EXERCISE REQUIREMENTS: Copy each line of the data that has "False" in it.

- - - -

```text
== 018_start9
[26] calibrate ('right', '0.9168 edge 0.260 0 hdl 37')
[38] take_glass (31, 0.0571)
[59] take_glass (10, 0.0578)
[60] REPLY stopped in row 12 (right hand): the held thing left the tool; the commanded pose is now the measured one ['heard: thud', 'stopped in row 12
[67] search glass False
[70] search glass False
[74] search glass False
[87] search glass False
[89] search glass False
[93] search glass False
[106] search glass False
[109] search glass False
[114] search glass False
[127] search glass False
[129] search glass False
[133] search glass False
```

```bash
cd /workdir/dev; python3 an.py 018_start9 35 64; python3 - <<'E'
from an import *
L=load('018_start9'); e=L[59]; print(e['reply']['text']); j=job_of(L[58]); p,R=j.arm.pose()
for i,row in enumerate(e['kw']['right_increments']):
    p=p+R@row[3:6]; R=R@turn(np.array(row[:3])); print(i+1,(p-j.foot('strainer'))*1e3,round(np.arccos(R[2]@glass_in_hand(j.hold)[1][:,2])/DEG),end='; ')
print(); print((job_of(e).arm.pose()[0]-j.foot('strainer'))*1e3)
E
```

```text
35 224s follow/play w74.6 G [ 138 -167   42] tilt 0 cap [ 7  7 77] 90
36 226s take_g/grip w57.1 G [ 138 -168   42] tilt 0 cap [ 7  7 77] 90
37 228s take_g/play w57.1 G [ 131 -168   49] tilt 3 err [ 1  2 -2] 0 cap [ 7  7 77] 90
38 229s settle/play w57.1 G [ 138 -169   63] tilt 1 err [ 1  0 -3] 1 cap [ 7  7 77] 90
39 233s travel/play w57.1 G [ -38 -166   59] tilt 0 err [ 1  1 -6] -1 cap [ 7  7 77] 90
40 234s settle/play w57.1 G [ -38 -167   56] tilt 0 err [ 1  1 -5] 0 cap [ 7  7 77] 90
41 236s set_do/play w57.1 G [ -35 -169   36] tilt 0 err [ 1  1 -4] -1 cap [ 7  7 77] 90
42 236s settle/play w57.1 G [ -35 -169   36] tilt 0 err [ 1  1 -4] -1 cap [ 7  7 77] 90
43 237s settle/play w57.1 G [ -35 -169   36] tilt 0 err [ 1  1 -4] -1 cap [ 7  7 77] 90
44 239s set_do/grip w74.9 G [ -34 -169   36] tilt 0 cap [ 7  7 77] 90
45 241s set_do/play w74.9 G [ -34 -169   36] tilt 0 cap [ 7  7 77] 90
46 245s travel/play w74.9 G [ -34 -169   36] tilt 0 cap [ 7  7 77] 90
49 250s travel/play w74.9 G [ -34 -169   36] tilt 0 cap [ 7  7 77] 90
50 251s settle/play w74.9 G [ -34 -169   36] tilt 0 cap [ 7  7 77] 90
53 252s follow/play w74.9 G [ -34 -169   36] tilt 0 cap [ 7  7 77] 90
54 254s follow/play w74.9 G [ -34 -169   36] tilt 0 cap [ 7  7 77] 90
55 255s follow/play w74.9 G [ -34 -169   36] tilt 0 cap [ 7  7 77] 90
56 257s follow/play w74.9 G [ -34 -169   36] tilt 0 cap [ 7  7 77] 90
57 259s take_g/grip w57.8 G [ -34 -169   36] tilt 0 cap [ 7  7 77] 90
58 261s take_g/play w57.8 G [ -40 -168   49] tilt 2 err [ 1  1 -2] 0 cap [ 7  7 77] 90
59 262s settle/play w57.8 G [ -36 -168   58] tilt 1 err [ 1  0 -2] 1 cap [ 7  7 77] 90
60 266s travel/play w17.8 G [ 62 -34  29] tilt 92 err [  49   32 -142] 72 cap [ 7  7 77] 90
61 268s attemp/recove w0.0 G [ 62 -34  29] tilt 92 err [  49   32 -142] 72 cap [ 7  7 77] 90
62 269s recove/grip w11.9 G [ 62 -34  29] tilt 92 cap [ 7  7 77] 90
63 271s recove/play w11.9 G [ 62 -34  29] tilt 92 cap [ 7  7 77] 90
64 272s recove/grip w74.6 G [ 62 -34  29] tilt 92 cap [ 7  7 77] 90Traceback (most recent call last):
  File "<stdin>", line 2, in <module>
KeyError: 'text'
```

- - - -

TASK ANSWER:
[67] search glass False
[70] search glass False
[74] search glass False
[87] search glass False
[89] search glass False
[93] search glass False
[106] search glass False
[109] search glass False
[114] search glass False
[127] search glass False
[129] search glass False
[133] search glass False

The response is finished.